Barr explored several of the consequences of “this moral upheaval,” highlighting its effect on all parts of society.

“Along with the wreckage of the family, we are seeing record levels of depression and mental illness, dispirited young people, soaring suicide rates, increasing numbers of angry and alienated young males, an increase in senseless violence, and a deadly drug epidemic,” he said.

“Over 70,000 people die a year from drug overdoses,” he said. “But I won’t dwell on the bitter results of the new secular age. Suffice it to say that the campaign to destroy the traditional moral order has coincided, and, as I believe, has brought with it, immense suffering and misery.”

Barr said religion has come under increasing attack over the past 50 years, underscoring how secularists are using society’s institutions to systematically destroy religion and stifle opposing views.

“Secularists and their allies have marshaled all the forces of mass communication, popular culture, the entertainment industry, and academia in an unremitting assault on religion and traditional values. These instruments are used not only to affirmatively promote secular orthodoxy but also to drown out and silence opposing voices,” he said.

He said that people are moving away from “micro-morality” observed by Christians, a system of morality that seeks to transform the world by focusing on their own personal morality and transformation. Instead, he said the modern secularists are pushing a “macromorality,” which focuses on political causes and collective actions to address social problems.

“In the past, when societies are threatened by moral chaos, the overall social cost of licentiousness and irresponsible personal conduct become so high that society ultimately recoils and reevaluates the path it is on,” Barr said.

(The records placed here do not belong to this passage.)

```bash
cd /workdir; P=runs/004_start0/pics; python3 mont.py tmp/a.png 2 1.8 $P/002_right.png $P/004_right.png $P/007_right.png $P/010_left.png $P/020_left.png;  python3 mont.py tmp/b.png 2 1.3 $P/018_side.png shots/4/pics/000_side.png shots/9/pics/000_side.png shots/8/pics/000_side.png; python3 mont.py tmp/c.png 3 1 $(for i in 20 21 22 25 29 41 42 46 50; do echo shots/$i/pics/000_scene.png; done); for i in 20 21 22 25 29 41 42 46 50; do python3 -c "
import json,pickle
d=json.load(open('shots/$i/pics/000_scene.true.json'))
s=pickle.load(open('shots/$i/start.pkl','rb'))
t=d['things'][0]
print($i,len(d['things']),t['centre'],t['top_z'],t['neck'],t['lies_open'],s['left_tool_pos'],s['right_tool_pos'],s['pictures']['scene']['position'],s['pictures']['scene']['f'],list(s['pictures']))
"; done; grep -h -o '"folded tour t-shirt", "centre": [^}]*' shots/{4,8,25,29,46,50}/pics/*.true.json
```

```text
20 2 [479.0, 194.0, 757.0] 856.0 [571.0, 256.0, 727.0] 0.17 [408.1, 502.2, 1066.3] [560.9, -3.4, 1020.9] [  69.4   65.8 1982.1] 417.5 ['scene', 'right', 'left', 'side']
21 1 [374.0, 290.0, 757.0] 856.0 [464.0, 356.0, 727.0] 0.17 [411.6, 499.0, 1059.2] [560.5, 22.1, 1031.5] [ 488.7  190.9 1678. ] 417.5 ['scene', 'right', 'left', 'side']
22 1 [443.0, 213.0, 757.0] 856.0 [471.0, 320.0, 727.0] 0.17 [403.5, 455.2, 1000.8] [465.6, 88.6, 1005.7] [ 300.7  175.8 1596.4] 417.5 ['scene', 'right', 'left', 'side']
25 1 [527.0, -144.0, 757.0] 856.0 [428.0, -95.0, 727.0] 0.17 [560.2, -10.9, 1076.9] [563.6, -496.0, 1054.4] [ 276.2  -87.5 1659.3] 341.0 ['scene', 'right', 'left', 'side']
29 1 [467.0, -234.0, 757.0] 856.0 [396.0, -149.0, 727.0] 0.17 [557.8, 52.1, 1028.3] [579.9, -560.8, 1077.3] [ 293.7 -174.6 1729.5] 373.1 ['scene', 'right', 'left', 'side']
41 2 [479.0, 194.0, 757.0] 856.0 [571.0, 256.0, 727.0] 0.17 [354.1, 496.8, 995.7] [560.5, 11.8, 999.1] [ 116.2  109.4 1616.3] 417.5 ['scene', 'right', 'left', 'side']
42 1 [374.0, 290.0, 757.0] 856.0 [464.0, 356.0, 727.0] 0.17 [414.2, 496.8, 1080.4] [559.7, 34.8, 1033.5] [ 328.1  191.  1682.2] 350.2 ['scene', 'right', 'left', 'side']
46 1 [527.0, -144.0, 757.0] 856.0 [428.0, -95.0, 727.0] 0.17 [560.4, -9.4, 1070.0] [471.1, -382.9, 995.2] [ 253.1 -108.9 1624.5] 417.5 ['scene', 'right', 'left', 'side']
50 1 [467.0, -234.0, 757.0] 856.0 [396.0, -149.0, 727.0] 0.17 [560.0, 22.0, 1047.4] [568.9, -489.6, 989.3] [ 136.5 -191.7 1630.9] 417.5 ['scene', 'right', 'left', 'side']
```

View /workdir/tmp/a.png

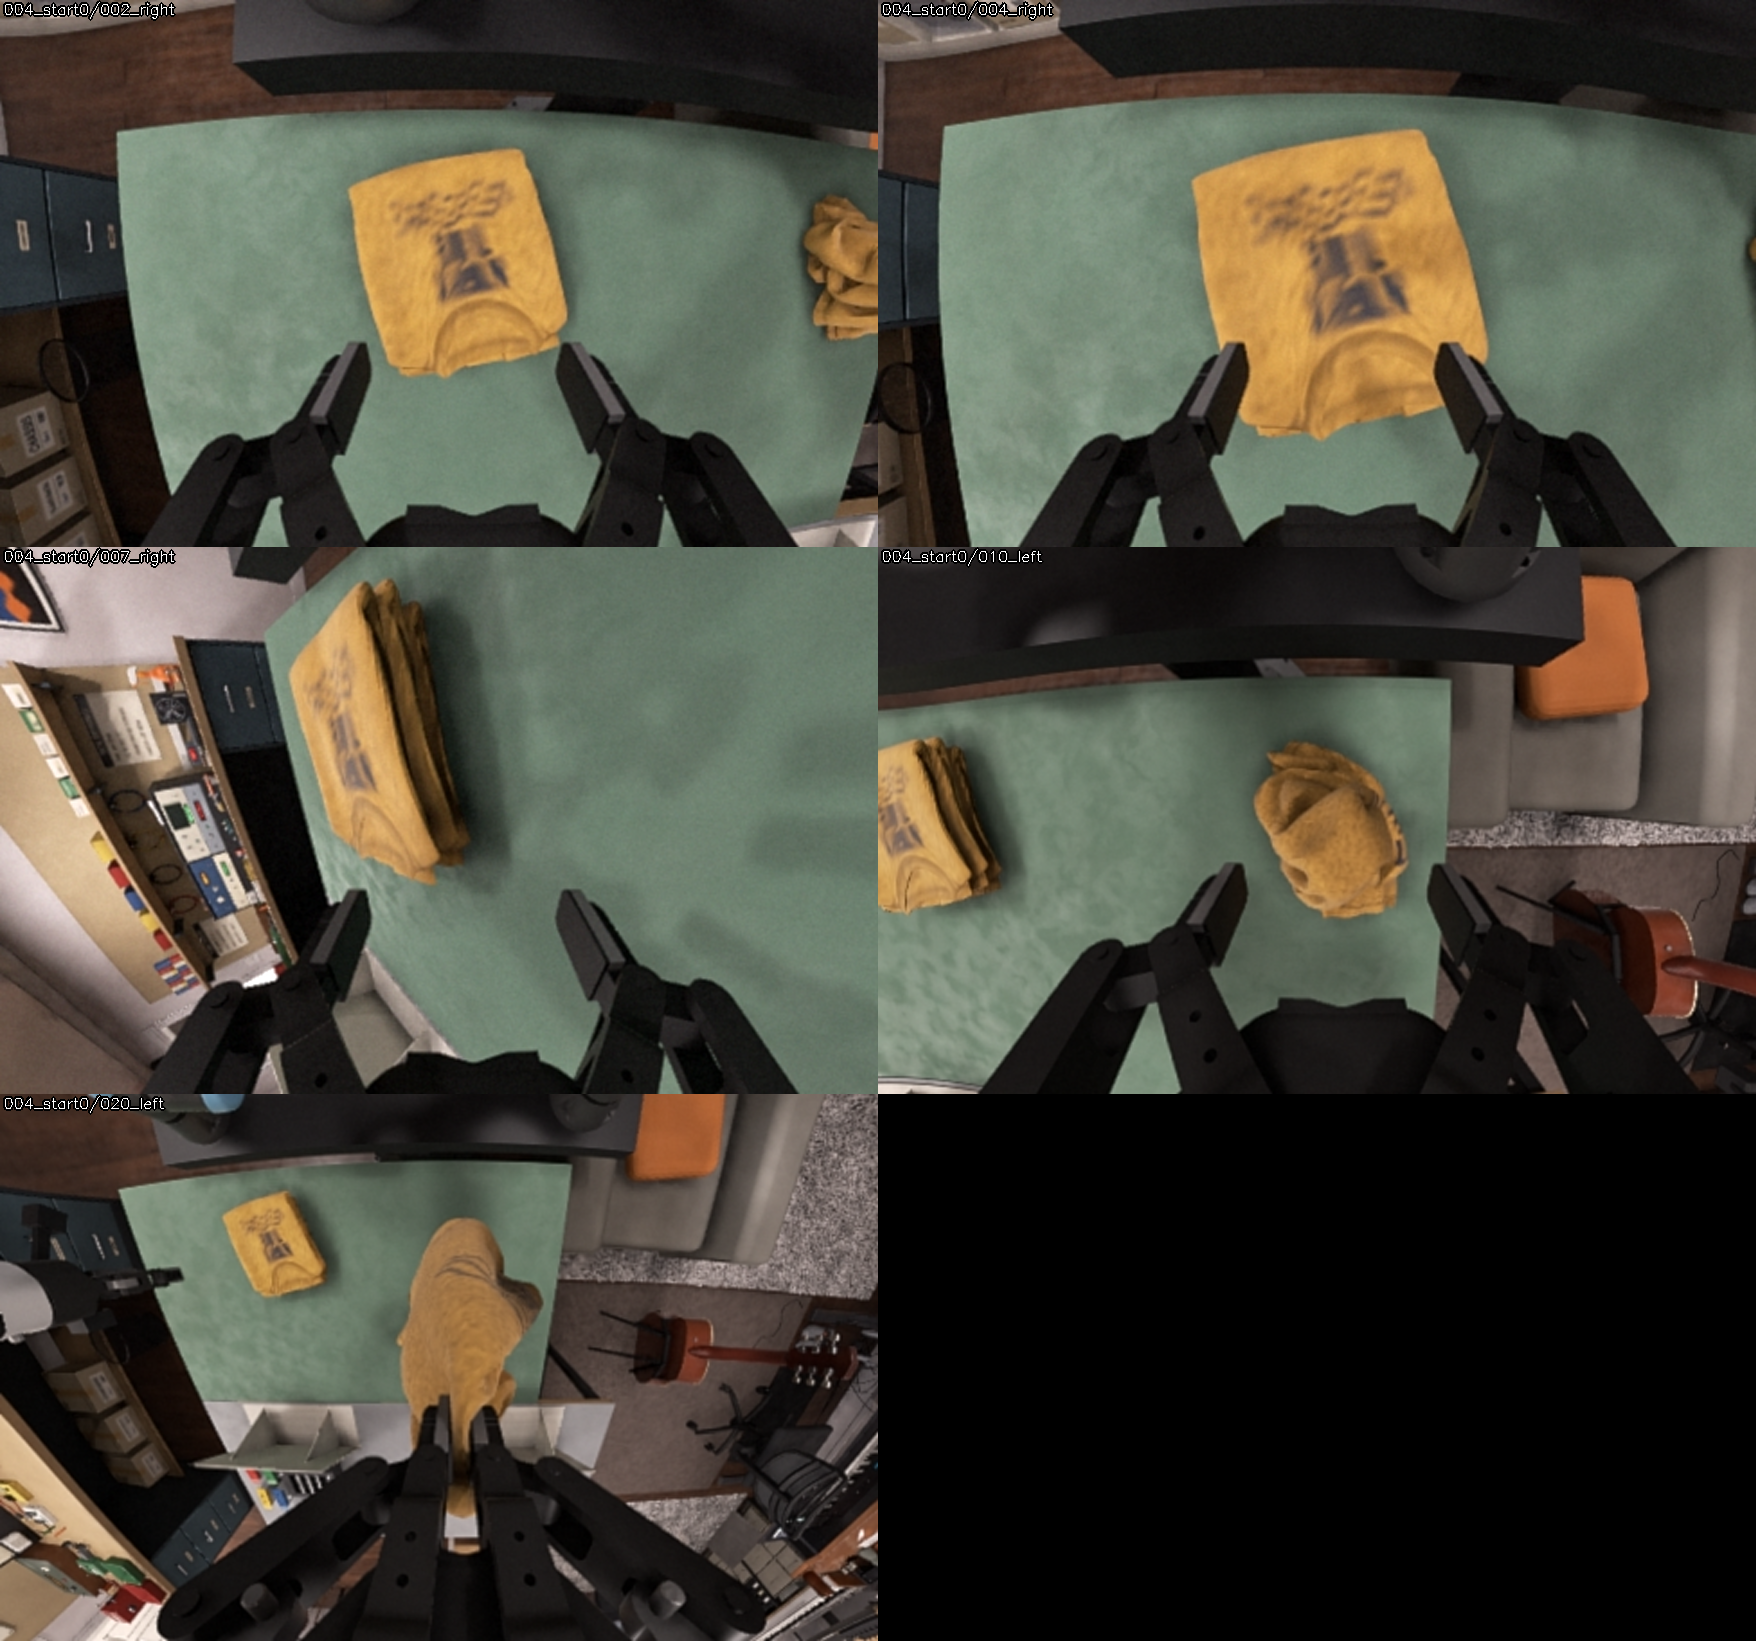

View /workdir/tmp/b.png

“But today, in the face of all the increasing pathologies, instead of addressing the underlying cause, we have cast the state in the role as the alleviator of bad consequences. We call on the state to mitigate the social costs of personal conduct and irresponsibility. So the reaction to growing illegitimacy is not sexual responsibility but abortion; the reaction to drug addiction is safe injection sites.”

“The call comes for more and more social programs to deal with this wreckage, and while we think we are resolving problems, we [actually] are underwriting them.”

He also pointed out how the law has been used to “break down traditional moral values and establish moral relativism as the new orthodoxy,” giving the example of how laws have been used to aggressively force religious people and entities to subscribe to practices and policies that are antithetical to their faith.

“The forces of secularism have been continually seeking to eliminate the laws that reflect traditional moral norms,” he said.

Barr also highlighted the role of religion in society, saying it promotes moral discipline while it influences people’s conduct.

“Religion also helps promote moral discipline in society. We’re all fallen. We don’t automatically conform our conduct to moral rules, even when we know that they’re good for us. But religion helps teach, train, and habituate people to want what’s good,” he said.

“It doesn’t do this primarily by formal laws—that is, by coercive power—it does this through moral education and by framing society’s informal rules—the customs and traditions which reflect the wisdom and experience of the ages. In other words, religion helps frame a moral culture within society that instills and reinforces moral discipline.”